The kid was not selling bullshit. The kid was coping and I find it hard to blame the kid for trying to cope.

I do pile a shit load of blame and scorn on the parent, Oprah, and various promoters of this sort of public mourning. One would hope that death, tragic as his was, would deserve more private grieving and dignity.

Bing-fucking-o. The kid was doing what tons of people do when they’re facing the end of the line. He was sorting through his thoughts and feelings and trying to apply that as a reason for being born into a short life. No great mystery there. The parent was having a natural response to loss as well (in my opinion). The goddie types tend to think that a purpose needs to be fulfilled and I think she was acting in accordance with that. People do weird things in the face of impending loss.

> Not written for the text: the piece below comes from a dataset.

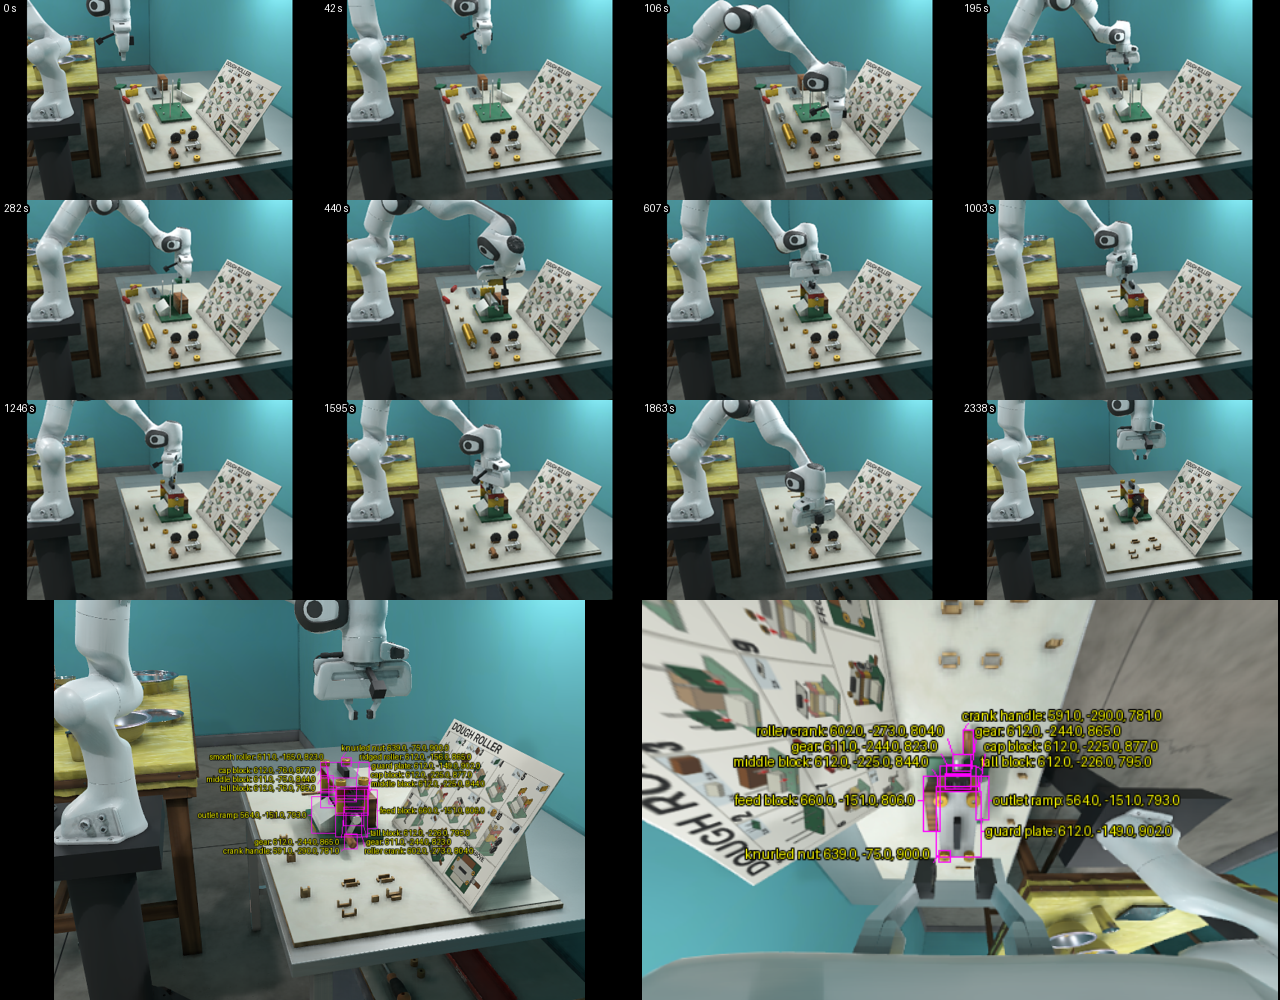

But the power-grieving thing by the media…the playing of the public’s emotions… that’s another thing altogether. They’re the ones that tried to turn his “journal”, if you will, into something we “need” to hear…as if it was a message from on high or something. I mean, I seriously doubt this kid said, “mom…god told me to get this published because he wants to reach a bunch of people through me.”

I’m not offended by the art (or lack of it). I am put off by the exaggerated sense of profundity the media types applied to it. It’s the god brigade at work again. “He’s speaking to us through this poor, sick child.” Manipulation at its ugliest. But it certainly ain’t crap and it certainly ain’t the kids’ fault. He’s a kid, fercrissakes. It’s his thoughts.

I say “hear hear” to the OP. I felt sad for the kid but he was a glurge machine and people piled on the praise for his HORRIBLE poetry. Of course its heartless and cruel to say outloud that he blow chunks poetry-wise – and I used to work for a major international bookseller, so I had to claim it didn’t suck lots of times as a condition of my employment. Oh the many times I called his latest crapfest/sapfest “heartfelt” when I really, really wanted to call it “sucky.” Honestly I have considered this very same pitting myself from time to time.

And no, sincerity does not make poetry good, else we would all have masterworks in our 13th-year diaries.

BTW, I am not pitting the kid for writing crappy poetry (which is a perfectly normal thing to do at 13 as suggested by me just above). I am pitting the people who promote the hell out of him, call his poetry “good,” and suggest that you are Evil Incarnate if you don’t agree (and own the six-volume boxed set).

Oprah is the key to the whole thing. If she praises a book that’s crap, people will buy it and tell themselves it’s great because she said so. Maya Angelou’s “poetry” doesn’t exactly inspire a lot of people, but she’s Oprah’s friend, so she gets to milk it for every cent she can get from people who swoon over her Winfrey-recommended drivel.

Very true. Just ask Jim Croce. :smiley:

Oh, dear.

That poetry isn’t just crap. It’s boring crap, which is far worse.

Absolutely, it matters, to some, whether a poet or thinker is an authentic gal or chap. I don’t remember the details (someone here surely will, I hope), but there was a tremendous flap about the “fraud” committed by an (Australian?) poet who wrote a book of poems supposedly written by a young survivor of Hiroshima (or perhaps a victim of Japanese aggression?), which was peddled to, and published by, an important academic press. Almost universally lauded by critics, until the hoax was revealed, at which point all hell broke loose. Similar to the Sokol hoax in many important details.

People (idiots) lap up all kinds of crap when they believe they’re dealing with the genuine article.

Just wondering, does this mean that Lance Armstrong became less profound once he recovered?

At least it doesn’t appear that Mattie’s parents went out and hired a talented poet to pen verses to pass off as Mattie’s. The poetry may not be any good, but at least we don’t have another Opal Mehta scandal on our hands.

I was thinking of someone else named Jim, actually, but you can fill in whatever examples you like.